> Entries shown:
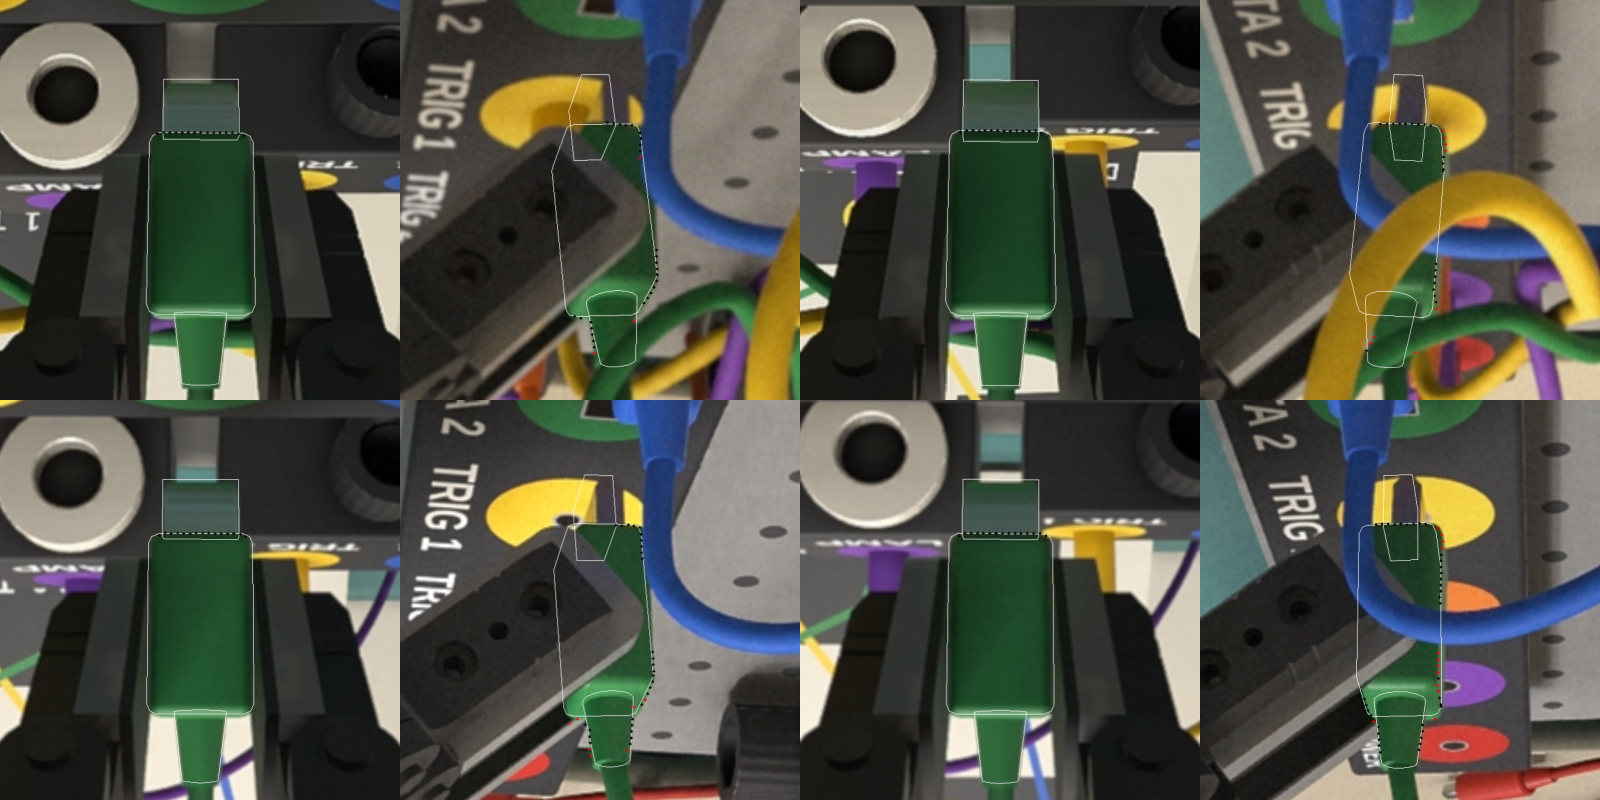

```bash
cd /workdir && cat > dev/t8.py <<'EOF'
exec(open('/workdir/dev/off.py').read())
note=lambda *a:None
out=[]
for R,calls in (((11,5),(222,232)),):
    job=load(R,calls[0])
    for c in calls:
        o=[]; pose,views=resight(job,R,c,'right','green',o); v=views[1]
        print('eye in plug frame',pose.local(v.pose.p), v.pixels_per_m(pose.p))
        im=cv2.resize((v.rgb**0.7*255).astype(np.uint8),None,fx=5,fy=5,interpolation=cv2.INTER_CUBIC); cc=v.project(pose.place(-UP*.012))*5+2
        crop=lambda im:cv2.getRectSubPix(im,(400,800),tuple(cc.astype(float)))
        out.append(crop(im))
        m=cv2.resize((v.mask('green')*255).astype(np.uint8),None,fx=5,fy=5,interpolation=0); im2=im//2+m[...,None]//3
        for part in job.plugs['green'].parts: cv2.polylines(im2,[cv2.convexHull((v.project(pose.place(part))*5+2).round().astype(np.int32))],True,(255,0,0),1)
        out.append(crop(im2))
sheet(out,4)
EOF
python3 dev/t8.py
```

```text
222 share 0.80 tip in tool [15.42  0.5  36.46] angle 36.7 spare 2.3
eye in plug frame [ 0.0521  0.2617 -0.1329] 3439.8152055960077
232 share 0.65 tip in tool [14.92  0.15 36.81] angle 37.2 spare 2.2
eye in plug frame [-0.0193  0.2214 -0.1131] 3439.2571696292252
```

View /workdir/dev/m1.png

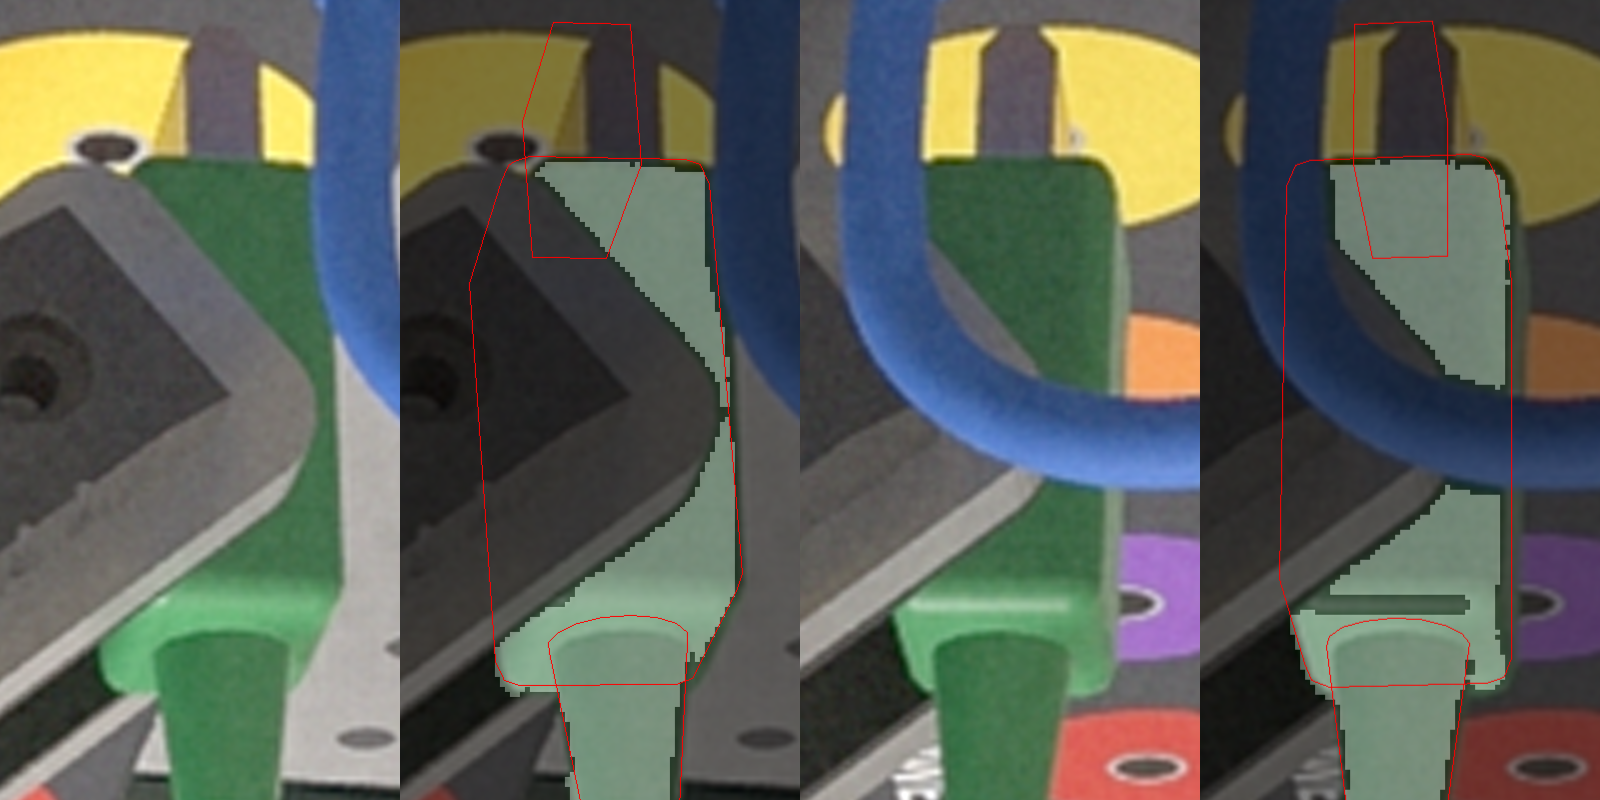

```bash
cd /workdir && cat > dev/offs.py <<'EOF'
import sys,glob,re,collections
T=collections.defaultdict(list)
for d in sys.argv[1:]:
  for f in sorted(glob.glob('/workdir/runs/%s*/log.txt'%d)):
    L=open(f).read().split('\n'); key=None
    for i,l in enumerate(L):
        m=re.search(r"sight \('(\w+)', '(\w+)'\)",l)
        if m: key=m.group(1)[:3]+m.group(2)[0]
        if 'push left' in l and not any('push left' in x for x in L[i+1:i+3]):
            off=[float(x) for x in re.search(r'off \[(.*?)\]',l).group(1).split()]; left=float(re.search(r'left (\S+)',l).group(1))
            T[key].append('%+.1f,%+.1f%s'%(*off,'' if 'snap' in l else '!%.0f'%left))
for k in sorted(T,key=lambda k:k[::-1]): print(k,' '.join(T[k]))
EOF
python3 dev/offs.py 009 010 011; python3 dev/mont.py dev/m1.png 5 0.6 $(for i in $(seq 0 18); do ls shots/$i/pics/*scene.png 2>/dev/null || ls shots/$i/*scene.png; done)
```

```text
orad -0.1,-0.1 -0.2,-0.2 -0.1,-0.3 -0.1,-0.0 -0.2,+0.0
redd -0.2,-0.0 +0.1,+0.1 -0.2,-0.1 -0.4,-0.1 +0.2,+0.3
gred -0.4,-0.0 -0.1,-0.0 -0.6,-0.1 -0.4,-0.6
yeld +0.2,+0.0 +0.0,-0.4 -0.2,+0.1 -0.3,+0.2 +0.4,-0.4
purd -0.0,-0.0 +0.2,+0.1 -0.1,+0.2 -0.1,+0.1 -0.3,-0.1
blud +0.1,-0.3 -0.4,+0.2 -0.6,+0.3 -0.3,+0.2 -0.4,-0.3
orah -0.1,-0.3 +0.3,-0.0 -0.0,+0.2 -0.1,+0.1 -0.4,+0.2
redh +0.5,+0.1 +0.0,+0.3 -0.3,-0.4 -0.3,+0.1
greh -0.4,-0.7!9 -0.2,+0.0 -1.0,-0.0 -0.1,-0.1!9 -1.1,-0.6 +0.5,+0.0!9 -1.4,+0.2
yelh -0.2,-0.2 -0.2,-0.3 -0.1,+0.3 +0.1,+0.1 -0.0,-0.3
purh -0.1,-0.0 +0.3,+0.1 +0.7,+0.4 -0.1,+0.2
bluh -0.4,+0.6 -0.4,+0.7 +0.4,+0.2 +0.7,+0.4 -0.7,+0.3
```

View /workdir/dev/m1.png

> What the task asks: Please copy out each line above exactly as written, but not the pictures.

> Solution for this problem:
```bash
cd /workdir && cat > dev/t8.py <<'EOF'
exec(open('/workdir/dev/off.py').read())
note=lambda *a:None
out=[]
for R,calls in (((11,5),(222,232)),):
    job=load(R,calls[0])
    for c in calls:
        o=[]; pose,views=resight(job,R,c,'right','green',o); v=views[1]
        print('eye in plug frame',pose.local(v.pose.p), v.pixels_per_m(pose.p))
        im=cv2.resize((v.rgb**0.7*255).astype(np.uint8),None,fx=5,fy=5,interpolation=cv2.INTER_CUBIC); cc=v.project(pose.place(-UP*.012))*5+2
        crop=lambda im:cv2.getRectSubPix(im,(400,800),tuple(cc.astype(float)))
        out.append(crop(im))
        m=cv2.resize((v.mask('green')*255).astype(np.uint8),None,fx=5,fy=5,interpolation=0); im2=im//2+m[...,None]//3
        for part in job.plugs['green'].parts: cv2.polylines(im2,[cv2.convexHull((v.project(pose.place(part))*5+2).round().astype(np.int32))],True,(255,0,0),1)
        out.append(crop(im2))
sheet(out,4)
EOF
python3 dev/t8.py
```

```text
222 share 0.80 tip in tool [15.42  0.5  36.46] angle 36.7 spare 2.3
eye in plug frame [ 0.0521  0.2617 -0.1329] 3439.8152055960077
232 share 0.65 tip in tool [14.92  0.15 36.81] angle 37.2 spare 2.2
eye in plug frame [-0.0193  0.2214 -0.1131] 3439.2571696292252
```

View /workdir/dev/m1.png


```bash
cd /workdir && cat > dev/offs.py <<'EOF'
import sys,glob,re,collections
T=collections.defaultdict(list)
for d in sys.argv[1:]:
  for f in sorted(glob.glob('/workdir/runs/%s*/log.txt'%d)):
    L=open(f).read().split('\n'); key=None
    for i,l in enumerate(L):
        m=re.search(r"sight \('(\w+)', '(\w+)'\)",l)
        if m: key=m.group(1)[:3]+m.group(2)[0]
        if 'push left' in l and not any('push left' in x for x in L[i+1:i+3]):
            off=[float(x) for x in re.search(r'off \[(.*?)\]',l).group(1).split()]; left=float(re.search(r'left (\S+)',l).group(1))
            T[key].append('%+.1f,%+.1f%s'%(*off,'' if 'snap' in l else '!%.0f'%left))
for k in sorted(T,key=lambda k:k[::-1]): print(k,' '.join(T[k]))
EOF
python3 dev/offs.py 009 010 011; python3 dev/mont.py dev/m1.png 5 0.6 $(for i in $(seq 0 18); do ls shots/$i/pics/*scene.png 2>/dev/null || ls shots/$i/*scene.png; done)
```

```text
orad -0.1,-0.1 -0.2,-0.2 -0.1,-0.3 -0.1,-0.0 -0.2,+0.0
redd -0.2,-0.0 +0.1,+0.1 -0.2,-0.1 -0.4,-0.1 +0.2,+0.3
gred -0.4,-0.0 -0.1,-0.0 -0.6,-0.1 -0.4,-0.6
yeld +0.2,+0.0 +0.0,-0.4 -0.2,+0.1 -0.3,+0.2 +0.4,-0.4
purd -0.0,-0.0 +0.2,+0.1 -0.1,+0.2 -0.1,+0.1 -0.3,-0.1
blud +0.1,-0.3 -0.4,+0.2 -0.6,+0.3 -0.3,+0.2 -0.4,-0.3
orah -0.1,-0.3 +0.3,-0.0 -0.0,+0.2 -0.1,+0.1 -0.4,+0.2
redh +0.5,+0.1 +0.0,+0.3 -0.3,-0.4 -0.3,+0.1
greh -0.4,-0.7!9 -0.2,+0.0 -1.0,-0.0 -0.1,-0.1!9 -1.1,-0.6 +0.5,+0.0!9 -1.4,+0.2
yelh -0.2,-0.2 -0.2,-0.3 -0.1,+0.3 +0.1,+0.1 -0.0,-0.3
purh -0.1,-0.0 +0.3,+0.1 +0.7,+0.4 -0.1,+0.2
bluh -0.4,+0.6 -0.4,+0.7 +0.4,+0.2 +0.7,+0.4 -0.7,+0.3
```

View /workdir/dev/m1.png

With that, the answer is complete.